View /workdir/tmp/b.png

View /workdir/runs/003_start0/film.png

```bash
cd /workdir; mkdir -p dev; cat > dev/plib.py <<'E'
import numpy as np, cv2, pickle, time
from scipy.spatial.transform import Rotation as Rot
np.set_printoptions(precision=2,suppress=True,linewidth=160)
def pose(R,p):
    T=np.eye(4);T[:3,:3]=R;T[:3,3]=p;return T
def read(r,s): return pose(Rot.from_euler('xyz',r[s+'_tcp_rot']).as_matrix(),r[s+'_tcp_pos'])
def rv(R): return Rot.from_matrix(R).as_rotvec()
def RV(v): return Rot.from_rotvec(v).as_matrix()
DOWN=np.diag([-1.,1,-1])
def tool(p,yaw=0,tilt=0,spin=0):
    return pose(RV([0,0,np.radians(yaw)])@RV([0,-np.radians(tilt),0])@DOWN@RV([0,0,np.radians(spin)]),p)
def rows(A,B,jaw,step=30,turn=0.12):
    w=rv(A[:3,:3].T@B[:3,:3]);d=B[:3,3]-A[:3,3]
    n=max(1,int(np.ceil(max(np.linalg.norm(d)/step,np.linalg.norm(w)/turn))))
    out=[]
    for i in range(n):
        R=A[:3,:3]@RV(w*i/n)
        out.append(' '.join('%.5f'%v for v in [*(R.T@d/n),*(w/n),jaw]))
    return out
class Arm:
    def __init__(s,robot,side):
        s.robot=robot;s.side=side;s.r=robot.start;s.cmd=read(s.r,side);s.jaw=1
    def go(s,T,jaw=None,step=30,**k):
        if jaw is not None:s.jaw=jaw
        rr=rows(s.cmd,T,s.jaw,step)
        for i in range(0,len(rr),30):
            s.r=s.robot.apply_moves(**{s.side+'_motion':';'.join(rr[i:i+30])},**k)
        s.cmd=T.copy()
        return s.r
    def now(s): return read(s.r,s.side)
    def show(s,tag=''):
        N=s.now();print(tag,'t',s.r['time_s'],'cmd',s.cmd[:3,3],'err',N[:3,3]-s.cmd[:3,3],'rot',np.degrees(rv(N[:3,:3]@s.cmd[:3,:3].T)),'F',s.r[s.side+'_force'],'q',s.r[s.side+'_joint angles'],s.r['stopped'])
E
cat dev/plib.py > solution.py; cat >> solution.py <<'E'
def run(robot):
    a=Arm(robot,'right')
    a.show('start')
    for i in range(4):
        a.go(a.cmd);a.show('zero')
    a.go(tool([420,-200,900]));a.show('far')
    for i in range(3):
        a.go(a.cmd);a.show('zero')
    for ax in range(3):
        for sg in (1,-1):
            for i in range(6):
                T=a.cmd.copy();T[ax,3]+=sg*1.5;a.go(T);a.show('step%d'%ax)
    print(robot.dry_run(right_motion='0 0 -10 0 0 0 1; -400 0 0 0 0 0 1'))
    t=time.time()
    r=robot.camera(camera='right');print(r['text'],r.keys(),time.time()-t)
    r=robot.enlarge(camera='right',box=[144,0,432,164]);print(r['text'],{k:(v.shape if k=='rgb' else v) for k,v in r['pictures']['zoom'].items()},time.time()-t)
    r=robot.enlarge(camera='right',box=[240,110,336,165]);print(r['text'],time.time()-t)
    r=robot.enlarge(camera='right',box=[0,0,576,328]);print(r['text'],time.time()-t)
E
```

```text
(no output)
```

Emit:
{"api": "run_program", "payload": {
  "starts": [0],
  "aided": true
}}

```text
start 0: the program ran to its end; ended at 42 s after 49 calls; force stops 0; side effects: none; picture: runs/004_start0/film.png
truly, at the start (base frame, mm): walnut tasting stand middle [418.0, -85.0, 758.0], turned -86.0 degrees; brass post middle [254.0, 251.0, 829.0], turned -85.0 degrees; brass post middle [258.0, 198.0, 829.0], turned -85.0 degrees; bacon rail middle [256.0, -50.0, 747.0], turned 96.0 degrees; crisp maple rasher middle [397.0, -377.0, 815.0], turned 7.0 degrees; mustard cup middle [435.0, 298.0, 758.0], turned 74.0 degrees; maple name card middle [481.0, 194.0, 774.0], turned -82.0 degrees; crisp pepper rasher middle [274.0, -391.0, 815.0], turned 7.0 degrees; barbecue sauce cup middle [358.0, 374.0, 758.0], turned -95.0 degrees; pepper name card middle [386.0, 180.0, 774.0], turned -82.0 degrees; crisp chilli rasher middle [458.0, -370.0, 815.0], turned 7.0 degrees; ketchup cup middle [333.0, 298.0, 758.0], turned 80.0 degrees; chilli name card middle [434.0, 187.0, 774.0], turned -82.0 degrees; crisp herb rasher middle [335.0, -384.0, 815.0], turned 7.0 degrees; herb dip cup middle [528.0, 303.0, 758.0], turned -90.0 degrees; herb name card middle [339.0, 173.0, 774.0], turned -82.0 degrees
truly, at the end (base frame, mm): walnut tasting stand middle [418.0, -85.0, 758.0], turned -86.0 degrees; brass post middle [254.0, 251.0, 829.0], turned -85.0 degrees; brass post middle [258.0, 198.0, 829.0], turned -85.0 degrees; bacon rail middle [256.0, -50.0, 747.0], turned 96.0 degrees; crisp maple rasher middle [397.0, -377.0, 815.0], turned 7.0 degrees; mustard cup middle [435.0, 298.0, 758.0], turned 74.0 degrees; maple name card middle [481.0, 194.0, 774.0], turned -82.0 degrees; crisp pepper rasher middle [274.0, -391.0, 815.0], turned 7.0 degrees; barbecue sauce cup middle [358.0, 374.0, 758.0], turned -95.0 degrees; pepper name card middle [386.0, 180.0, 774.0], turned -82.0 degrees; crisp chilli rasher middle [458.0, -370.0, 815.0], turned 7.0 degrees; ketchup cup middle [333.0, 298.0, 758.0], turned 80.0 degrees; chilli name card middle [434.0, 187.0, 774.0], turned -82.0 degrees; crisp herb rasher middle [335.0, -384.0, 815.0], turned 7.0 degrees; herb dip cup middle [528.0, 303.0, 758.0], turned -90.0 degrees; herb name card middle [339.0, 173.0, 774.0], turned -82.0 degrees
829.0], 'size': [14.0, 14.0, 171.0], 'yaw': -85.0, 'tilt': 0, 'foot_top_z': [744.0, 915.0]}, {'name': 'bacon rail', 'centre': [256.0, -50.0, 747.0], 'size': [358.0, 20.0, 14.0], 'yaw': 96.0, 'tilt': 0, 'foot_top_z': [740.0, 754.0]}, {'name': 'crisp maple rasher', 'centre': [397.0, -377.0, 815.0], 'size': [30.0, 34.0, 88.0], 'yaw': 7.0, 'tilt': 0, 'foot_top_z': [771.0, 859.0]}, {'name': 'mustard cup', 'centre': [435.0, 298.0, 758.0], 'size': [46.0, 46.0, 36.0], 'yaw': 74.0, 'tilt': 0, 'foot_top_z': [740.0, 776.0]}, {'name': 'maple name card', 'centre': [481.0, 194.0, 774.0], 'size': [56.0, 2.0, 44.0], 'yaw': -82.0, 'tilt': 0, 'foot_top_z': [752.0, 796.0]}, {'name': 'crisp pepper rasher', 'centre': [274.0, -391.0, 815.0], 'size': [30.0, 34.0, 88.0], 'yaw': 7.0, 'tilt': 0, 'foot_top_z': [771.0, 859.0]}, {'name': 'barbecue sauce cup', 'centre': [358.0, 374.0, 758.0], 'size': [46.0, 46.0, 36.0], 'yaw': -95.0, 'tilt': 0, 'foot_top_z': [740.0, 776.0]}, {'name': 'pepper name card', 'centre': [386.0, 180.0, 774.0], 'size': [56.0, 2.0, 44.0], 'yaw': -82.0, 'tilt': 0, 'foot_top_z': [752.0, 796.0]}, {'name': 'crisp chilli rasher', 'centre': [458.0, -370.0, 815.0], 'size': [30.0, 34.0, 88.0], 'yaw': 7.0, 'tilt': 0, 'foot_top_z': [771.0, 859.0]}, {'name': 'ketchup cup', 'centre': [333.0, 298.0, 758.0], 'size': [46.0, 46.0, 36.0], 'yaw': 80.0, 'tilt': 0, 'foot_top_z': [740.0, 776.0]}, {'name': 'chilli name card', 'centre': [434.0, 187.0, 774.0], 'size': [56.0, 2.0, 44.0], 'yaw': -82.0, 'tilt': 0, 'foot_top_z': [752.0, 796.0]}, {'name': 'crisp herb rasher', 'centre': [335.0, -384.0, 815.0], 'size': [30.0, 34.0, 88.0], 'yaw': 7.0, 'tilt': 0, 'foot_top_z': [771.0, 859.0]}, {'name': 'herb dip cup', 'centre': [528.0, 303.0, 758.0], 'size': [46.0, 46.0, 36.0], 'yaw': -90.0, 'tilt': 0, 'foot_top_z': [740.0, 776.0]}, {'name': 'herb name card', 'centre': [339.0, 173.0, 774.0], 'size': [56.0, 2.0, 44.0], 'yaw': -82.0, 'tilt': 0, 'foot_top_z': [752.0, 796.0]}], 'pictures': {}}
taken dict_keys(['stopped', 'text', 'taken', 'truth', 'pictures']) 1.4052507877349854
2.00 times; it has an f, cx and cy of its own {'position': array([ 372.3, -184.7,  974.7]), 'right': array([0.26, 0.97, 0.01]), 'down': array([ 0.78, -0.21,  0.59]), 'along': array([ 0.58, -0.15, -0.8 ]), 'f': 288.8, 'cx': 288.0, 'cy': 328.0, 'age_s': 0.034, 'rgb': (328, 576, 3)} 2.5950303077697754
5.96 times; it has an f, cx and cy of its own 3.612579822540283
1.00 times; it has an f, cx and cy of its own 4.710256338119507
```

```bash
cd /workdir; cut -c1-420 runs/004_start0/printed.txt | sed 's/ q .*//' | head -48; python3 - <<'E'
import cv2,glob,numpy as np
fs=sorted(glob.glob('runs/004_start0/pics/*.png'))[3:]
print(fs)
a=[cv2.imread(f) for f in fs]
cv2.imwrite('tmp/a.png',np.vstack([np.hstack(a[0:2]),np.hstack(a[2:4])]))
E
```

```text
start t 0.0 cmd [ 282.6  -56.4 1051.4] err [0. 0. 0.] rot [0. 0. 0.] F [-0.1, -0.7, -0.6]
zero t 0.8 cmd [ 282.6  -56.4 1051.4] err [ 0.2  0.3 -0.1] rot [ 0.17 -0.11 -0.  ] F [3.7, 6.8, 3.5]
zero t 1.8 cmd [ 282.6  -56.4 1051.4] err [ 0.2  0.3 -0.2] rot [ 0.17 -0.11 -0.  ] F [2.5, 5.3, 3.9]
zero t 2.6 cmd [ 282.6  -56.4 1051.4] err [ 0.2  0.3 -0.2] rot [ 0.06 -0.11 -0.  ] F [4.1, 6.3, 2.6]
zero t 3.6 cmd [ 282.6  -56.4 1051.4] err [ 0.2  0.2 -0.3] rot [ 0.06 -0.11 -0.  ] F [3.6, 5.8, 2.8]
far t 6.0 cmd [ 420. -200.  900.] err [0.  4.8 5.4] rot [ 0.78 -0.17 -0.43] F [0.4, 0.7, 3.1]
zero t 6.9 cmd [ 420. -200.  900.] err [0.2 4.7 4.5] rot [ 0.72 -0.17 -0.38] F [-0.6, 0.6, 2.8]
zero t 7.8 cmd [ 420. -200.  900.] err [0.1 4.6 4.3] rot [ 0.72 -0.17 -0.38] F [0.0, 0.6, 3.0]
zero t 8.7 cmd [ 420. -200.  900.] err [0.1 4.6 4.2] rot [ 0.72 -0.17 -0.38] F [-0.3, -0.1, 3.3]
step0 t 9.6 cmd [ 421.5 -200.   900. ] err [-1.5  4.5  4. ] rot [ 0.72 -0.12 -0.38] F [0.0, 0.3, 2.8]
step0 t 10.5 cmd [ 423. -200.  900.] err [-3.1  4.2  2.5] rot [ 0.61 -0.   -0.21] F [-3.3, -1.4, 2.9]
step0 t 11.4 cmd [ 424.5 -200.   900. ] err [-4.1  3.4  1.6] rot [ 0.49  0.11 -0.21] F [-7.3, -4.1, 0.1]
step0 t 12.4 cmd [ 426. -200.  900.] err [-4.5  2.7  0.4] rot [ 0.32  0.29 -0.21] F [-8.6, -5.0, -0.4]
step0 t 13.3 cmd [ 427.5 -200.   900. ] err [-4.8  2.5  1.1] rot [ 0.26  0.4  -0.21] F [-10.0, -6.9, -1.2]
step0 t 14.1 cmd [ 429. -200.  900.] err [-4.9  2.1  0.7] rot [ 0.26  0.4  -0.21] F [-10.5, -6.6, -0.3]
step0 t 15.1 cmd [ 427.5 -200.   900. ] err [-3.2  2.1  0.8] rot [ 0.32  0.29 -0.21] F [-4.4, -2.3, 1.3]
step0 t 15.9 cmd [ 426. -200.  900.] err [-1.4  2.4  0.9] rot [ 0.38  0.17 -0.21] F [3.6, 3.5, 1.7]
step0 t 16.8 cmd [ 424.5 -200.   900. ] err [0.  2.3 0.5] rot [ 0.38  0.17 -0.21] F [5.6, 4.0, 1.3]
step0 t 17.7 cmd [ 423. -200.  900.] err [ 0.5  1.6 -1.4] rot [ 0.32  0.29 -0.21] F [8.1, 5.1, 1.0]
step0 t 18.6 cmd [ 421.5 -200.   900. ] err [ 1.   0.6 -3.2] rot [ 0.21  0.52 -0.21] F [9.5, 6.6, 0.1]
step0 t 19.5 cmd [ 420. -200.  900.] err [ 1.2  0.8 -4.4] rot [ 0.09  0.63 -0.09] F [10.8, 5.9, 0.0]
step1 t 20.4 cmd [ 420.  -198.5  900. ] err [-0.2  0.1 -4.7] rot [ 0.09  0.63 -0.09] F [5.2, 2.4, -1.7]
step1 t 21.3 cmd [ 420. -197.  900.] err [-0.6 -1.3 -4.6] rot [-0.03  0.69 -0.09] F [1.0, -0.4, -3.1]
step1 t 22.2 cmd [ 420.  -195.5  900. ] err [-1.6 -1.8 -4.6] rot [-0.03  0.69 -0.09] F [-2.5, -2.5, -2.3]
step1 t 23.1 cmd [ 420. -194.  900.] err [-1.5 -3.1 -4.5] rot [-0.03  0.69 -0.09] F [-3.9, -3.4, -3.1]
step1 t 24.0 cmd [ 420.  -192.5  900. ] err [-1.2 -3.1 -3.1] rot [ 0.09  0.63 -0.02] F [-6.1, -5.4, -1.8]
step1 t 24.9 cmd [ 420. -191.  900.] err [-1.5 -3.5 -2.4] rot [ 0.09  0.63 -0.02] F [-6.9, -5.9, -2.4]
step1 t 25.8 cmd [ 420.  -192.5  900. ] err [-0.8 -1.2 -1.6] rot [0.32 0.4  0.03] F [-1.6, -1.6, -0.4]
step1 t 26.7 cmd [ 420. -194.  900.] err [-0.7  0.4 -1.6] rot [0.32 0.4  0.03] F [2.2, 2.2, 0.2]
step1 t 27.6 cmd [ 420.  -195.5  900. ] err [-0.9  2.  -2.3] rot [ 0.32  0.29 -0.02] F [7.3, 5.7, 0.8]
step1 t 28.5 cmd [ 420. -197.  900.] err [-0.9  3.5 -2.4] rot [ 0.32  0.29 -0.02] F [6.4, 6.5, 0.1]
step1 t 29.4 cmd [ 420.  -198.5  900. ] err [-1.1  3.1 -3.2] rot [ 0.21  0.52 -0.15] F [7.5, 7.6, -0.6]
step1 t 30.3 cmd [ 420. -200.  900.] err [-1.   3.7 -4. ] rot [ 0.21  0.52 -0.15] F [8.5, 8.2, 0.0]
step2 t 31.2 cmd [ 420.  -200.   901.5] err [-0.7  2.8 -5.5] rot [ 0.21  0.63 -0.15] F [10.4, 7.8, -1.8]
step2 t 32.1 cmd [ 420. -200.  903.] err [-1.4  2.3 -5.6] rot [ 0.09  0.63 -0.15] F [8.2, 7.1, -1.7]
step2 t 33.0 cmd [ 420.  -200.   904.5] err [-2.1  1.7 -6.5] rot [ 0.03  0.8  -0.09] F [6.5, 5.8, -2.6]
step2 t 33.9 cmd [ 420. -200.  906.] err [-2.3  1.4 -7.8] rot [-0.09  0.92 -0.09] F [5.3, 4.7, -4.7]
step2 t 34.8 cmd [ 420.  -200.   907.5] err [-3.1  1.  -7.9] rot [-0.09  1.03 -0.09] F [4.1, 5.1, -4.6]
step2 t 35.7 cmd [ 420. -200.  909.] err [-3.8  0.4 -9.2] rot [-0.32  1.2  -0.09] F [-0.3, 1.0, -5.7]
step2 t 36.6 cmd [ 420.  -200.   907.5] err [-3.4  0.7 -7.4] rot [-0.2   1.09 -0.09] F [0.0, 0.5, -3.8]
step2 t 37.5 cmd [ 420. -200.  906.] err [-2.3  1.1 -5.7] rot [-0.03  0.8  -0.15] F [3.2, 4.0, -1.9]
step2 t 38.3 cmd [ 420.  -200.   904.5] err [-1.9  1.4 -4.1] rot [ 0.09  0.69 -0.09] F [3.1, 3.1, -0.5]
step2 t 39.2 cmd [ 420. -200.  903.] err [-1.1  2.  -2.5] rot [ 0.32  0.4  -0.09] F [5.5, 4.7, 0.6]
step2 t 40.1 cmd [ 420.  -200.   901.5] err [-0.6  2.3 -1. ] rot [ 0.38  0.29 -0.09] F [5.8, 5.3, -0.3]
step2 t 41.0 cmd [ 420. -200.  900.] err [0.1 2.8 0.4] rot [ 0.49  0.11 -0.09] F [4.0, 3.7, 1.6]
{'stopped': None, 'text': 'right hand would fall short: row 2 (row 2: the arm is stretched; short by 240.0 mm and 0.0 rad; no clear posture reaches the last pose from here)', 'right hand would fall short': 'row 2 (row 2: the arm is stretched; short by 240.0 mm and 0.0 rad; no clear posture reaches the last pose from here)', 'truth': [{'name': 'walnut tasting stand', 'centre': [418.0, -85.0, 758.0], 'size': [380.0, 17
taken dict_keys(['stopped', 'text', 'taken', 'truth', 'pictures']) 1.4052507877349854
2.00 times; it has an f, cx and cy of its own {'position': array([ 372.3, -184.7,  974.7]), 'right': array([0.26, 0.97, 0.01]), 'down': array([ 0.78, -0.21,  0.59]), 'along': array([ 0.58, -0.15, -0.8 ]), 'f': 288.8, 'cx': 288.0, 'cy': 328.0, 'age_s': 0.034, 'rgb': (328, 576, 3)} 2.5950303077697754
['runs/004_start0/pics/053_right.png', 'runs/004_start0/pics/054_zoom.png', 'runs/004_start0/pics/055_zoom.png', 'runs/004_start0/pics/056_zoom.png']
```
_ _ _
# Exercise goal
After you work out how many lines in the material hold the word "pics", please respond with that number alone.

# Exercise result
2